April 11 2018 // Edmonton, AB
It’s Tuesday April 10th. I notice Colby Schulz hits his first Monday night North Brooklyn Runners Nightowl workout since The Speed Project (TSP), and I feel invigorated by Colby getting at it. Thanks Strava.
I’m inspired to run hard under the lights in the city, so that means the Mayday Mile in downtown Edmonton is calling my name. I also need to get the speed work routine started pronto. Greyhound Grand Prix training y’all.
Track Tuesday — Asphalt Edition — returns to the schedule.
I am stoked.
I don’t have a plan other than four hard’ish miles. I want to see where I am at. But I am concerned.
Running fast by myself just hasn’t been something I’ve done in a while. A long while. I haven’t had to ask more of myself through the inner dialogue that only a struggling runner knows. To not just accept the current level of pain a pace demands, but ask for more. To respond to being behind on a split with “stay the fuck on it”.

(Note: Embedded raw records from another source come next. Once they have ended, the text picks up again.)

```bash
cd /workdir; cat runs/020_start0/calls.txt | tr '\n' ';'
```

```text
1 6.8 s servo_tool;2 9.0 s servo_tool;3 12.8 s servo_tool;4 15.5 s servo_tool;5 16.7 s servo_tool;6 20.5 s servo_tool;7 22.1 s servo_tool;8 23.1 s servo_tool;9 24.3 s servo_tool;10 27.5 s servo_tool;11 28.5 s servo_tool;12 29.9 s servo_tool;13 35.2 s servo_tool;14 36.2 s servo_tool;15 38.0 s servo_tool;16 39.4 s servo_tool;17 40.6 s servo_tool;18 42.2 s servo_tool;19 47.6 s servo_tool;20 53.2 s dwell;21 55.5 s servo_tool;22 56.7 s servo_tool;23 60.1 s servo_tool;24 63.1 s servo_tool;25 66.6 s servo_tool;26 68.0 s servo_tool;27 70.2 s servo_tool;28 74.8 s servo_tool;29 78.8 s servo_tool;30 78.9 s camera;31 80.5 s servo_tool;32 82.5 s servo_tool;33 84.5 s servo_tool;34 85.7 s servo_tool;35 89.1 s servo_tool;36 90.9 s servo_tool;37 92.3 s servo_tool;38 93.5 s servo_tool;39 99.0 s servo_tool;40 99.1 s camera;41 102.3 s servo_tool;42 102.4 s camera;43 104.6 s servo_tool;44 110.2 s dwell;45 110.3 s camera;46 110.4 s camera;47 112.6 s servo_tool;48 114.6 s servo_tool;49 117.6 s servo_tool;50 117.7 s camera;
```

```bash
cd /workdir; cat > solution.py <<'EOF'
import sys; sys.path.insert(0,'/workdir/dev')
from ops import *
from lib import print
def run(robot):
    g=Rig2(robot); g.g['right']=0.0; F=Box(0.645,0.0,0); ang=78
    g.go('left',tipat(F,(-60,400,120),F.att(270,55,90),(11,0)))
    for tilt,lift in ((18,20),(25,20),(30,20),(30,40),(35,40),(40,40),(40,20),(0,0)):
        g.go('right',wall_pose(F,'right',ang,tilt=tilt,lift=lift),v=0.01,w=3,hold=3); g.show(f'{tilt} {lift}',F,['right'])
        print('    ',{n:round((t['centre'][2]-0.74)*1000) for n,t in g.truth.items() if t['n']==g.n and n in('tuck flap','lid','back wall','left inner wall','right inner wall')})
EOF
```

Not since Vancouver in February have I had to stay the fuck on it, and even then it was a one off endorphin fuelled burst 20km into a long run with Coca-Cola coursing through my veins turning my muscles into sugar and crack powered hydraulic pumps. Unlike a grinding Tuesday night workout where I am facing that bullshit detecting workout of whether or not my body is going to be sub-twenty ready in a six short weeks.
7:05:38 @ 4:24/km
7:02:32 @ 4:22/km
7:00:98 @ 4:21/km
6:40:18 @ 4:08/km
My goal is 7:00 miles with 60 second active rest. The last one feels good. The stoke is high. The reality is that all mile repeats could have been at or near 4:10/km. The numbers and the workout are irrelevant to a degree. Me having to say out-loud to myself stay the fuck on it is the goal.
I have to. I do. I respond.
That is what I am training on late Tuesday night mile repeats around a high traffic six block square in downtown Edmonton. To speed up to hit a light like answering a surge from another runner. To fight a headwind, scavenge speed from a tailwind, then back into a headwind within a six block stretch.
I’m training my mind to ask more of my body when I need to. I’m starting the process of getting comfortable running uncomfortable again. This is how you run faster. You get comfortable with a pain threshold. It isn’t pretty or glamorous work.
I haven’t consistently been fast since September of last year. That is, I haven’t been able to consistently tolerate high levels of discomfort while running on a regular basis since September when our outdoor track season winds down due to cold temperatures and lack of light.
I need confirmation I can get my mind in the shape it’s going to need to run the pace I deem my body capable of on May 23, 2018.
Tonight is a test. My body, and more importantly my mind, pass.
It feels good running fast again. Working hard. Hurting. Knowing an extremity freezing dark winter of base work is about to get leaned on — hard.